Phase 2 (May → June 2026): Pilot new dispatch and ETA policies
- A/B test updated batching limits.
- Deploy regulation-aware ETA models.
- Add fallbacks for verification delays (temporary rider reclassification, clearer mode tagging).
Deliverable: an operational runbook for the first 30 days after the rule starts.
Phase 3 (June → August 2026): Tight feedback loops
- Monitor: late rate, cancellations, rider utilisation, customer complaints.
- Retrain travel-time models weekly during the transition.
- Adjust incentives surgically (micro-zone, short windows).
Deliverable: stable service levels without blanket subsidies.
People also ask: “Can AI really help if the speed limit is lower?”
Answer first: AI can’t change the law, but it can reduce wasted time—bad batching, poor routing, inaccurate ETAs, and preventable supply-demand mismatches.
When speed drops, every inefficiency becomes visible. AI helps you reclaim minutes by:
- choosing better routes,
- reducing idle time,
- matching orders to the right rider,
- and setting accurate expectations.
That’s often the difference between “we’re late everywhere” and “we’re slightly slower, but reliable.”

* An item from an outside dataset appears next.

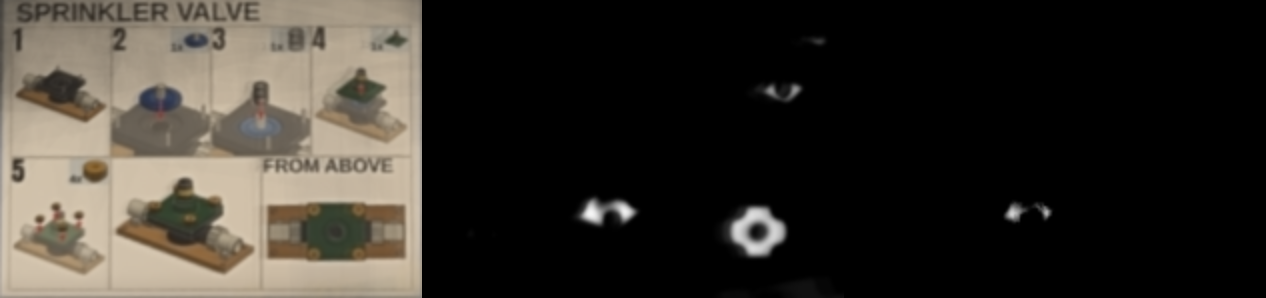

Where this fits in “AI dalam Logistik dan Rantaian Bekalan”
Answer first: This PMA policy shift is a real Singapore example of why AI is essential in modern supply chains—because constraints change faster than manual processes.
In logistics, you’re always optimising under constraints: roadworks, weather, labour availability, cost controls, and now regulatory safety rules. AI is the tool that keeps those constraints from turning into customer churn.
If you’re building or running anything that depends on last-mile delivery—food, retail, pharmacy, documents—this is the moment to treat AI optimisation as core operations, not an “innovation project”.
What’s the next constraint your business can’t control—and what would it cost you if you waited until the week it hits?